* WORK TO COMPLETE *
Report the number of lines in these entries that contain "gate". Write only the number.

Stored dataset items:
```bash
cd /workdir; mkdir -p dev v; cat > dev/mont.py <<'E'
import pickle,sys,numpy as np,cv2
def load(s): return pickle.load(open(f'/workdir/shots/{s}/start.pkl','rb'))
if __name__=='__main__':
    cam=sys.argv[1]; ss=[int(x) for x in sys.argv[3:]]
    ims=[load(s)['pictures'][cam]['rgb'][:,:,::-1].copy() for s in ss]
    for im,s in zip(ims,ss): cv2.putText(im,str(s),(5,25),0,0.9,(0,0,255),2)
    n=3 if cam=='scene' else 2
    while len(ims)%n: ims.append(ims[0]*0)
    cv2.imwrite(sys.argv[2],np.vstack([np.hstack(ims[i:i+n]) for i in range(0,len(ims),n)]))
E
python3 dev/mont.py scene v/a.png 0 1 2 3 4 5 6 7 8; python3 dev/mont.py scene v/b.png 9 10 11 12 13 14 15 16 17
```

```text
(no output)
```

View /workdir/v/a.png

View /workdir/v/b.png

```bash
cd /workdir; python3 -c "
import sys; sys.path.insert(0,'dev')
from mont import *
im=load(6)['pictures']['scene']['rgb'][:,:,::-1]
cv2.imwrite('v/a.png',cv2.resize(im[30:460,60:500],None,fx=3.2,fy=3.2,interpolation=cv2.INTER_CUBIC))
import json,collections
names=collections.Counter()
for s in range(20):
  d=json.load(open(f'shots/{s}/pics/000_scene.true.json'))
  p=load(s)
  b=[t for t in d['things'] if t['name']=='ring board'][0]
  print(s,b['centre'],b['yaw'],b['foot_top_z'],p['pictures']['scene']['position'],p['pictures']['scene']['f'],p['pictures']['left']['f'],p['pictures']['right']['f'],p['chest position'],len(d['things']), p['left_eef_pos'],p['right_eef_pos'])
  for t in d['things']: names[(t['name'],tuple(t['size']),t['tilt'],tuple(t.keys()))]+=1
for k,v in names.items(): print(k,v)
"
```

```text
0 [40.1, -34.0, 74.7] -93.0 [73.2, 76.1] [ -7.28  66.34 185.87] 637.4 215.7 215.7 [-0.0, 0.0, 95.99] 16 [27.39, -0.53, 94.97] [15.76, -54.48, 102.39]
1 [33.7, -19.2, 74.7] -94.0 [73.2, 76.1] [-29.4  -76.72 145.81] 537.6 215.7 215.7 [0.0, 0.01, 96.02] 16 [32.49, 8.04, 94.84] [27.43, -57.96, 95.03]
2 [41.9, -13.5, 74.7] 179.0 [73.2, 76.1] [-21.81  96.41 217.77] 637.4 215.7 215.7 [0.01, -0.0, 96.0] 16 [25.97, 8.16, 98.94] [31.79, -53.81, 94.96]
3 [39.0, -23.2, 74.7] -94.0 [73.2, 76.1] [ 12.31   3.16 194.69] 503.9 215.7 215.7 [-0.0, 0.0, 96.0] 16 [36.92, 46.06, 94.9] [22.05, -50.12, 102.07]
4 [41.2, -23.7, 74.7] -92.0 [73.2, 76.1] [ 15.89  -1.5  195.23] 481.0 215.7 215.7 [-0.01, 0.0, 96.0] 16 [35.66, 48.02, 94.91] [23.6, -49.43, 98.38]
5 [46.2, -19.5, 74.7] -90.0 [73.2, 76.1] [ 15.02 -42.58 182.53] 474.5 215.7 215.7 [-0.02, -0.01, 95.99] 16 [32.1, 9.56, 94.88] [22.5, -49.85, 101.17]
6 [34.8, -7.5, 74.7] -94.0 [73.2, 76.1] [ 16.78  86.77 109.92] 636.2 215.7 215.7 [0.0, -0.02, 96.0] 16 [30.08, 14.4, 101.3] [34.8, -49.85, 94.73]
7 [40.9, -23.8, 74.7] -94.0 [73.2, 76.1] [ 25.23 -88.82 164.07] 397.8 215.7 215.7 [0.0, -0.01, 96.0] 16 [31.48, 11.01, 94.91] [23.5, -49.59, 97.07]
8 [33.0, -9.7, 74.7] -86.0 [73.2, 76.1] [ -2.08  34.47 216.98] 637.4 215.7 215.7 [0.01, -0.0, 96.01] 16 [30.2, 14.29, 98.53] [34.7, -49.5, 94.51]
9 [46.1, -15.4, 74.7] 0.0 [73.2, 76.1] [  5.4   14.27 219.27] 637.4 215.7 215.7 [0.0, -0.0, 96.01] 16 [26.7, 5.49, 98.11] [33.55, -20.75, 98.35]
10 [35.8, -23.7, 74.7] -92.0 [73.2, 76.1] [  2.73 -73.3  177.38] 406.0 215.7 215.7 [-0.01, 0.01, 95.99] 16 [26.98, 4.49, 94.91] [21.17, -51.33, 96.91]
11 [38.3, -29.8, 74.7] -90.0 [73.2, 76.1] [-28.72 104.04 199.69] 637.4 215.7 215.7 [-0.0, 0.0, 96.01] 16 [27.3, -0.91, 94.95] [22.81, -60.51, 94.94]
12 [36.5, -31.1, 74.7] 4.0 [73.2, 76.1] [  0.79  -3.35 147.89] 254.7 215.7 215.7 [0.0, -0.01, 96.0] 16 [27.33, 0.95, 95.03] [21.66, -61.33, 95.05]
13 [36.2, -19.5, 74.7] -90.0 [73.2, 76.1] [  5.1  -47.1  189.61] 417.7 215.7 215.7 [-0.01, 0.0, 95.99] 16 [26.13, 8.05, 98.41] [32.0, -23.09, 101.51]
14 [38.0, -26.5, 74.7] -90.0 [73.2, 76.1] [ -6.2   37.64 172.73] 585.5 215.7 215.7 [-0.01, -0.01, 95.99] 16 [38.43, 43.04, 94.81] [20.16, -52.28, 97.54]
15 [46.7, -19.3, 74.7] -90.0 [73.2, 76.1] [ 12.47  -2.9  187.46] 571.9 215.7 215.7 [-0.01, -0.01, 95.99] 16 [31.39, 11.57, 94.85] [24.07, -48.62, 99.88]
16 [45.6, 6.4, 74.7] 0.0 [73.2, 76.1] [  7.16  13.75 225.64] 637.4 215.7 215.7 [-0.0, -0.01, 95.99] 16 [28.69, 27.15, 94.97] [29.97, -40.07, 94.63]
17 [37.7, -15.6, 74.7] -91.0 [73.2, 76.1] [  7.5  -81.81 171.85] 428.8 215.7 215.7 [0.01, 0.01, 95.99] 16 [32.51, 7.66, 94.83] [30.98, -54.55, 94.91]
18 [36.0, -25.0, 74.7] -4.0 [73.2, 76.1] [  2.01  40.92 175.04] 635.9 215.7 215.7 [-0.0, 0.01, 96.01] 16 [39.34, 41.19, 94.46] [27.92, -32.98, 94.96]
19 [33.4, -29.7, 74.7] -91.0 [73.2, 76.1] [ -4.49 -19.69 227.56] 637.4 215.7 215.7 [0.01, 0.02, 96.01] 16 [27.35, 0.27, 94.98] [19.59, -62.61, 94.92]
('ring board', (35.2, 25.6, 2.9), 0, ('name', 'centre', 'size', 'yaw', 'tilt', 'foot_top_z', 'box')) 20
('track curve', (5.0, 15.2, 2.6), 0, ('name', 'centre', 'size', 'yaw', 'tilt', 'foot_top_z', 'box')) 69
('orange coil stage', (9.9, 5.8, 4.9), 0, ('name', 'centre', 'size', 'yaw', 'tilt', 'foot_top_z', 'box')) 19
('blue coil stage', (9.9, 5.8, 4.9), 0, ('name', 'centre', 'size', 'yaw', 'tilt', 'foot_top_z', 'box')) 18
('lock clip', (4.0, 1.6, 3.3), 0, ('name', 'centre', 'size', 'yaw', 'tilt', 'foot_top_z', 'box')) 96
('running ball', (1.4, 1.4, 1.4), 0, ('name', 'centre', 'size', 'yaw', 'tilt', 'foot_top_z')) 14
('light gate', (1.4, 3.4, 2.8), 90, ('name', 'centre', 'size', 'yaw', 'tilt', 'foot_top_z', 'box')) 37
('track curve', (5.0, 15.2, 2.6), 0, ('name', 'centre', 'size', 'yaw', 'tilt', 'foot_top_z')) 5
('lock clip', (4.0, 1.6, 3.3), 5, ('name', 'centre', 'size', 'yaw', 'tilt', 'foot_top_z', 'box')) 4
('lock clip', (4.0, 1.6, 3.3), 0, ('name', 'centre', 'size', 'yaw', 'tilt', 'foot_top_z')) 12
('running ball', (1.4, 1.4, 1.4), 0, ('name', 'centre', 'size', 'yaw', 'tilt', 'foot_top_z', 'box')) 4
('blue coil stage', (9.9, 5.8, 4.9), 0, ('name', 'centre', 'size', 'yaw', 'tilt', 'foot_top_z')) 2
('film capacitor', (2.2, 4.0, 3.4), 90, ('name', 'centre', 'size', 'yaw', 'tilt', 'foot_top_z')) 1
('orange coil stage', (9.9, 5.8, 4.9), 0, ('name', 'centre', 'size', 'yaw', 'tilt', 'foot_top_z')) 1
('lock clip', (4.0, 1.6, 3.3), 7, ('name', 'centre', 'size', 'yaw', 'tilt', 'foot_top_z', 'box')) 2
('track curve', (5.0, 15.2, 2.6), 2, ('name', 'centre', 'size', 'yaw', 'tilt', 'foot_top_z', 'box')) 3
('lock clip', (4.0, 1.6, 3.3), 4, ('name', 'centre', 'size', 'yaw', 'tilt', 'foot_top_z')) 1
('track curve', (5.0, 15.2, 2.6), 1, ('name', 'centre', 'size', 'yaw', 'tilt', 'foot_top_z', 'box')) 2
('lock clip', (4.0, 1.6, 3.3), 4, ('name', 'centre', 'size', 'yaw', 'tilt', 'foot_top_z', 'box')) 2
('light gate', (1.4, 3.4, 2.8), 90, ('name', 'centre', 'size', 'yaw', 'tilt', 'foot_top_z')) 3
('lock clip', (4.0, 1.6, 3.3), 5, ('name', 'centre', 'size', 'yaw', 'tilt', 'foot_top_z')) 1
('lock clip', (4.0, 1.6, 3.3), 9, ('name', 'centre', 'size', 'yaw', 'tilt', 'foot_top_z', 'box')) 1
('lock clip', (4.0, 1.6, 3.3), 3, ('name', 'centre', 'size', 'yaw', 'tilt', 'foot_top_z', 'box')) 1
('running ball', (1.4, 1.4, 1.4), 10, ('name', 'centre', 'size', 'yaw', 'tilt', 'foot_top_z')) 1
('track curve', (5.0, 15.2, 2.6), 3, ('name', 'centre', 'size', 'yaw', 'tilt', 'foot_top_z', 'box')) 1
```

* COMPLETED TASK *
2